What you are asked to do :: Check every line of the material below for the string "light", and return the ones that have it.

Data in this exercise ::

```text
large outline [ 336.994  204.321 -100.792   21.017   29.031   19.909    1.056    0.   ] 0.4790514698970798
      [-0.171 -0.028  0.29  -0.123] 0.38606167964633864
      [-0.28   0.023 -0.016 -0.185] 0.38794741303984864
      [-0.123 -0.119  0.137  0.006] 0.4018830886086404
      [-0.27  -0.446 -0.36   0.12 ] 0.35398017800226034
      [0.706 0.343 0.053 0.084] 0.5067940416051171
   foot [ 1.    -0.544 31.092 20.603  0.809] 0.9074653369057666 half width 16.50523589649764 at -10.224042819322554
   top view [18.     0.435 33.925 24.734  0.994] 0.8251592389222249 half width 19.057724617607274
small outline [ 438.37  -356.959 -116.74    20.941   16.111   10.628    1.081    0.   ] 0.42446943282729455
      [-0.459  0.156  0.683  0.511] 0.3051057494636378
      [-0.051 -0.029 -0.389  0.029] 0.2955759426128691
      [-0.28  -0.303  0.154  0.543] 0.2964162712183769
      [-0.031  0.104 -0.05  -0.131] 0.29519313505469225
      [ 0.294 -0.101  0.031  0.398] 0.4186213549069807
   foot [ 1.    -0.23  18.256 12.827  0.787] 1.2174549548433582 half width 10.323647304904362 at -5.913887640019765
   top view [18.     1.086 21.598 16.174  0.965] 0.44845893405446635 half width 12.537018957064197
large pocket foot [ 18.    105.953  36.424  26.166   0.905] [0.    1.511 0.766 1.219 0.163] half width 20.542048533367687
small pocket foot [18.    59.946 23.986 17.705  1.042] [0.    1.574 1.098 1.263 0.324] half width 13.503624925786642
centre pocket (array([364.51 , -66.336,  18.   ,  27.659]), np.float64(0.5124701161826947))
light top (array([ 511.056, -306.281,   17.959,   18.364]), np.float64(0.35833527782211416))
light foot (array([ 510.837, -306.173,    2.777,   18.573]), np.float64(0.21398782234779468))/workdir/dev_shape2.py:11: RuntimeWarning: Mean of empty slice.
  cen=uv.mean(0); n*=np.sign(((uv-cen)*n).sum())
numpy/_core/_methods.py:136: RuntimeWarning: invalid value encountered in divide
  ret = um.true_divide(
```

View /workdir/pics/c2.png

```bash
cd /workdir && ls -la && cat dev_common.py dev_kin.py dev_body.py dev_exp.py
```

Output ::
light top (array([ 511.056, -306.281,   17.959,   18.364]), np.float64(0.35833527782211416))
light foot (array([ 510.837, -306.173,    2.777,   18.573]), np.float64(0.21398782234779468))/workdir/dev_shape2.py:11: RuntimeWarning: Mean of empty slice.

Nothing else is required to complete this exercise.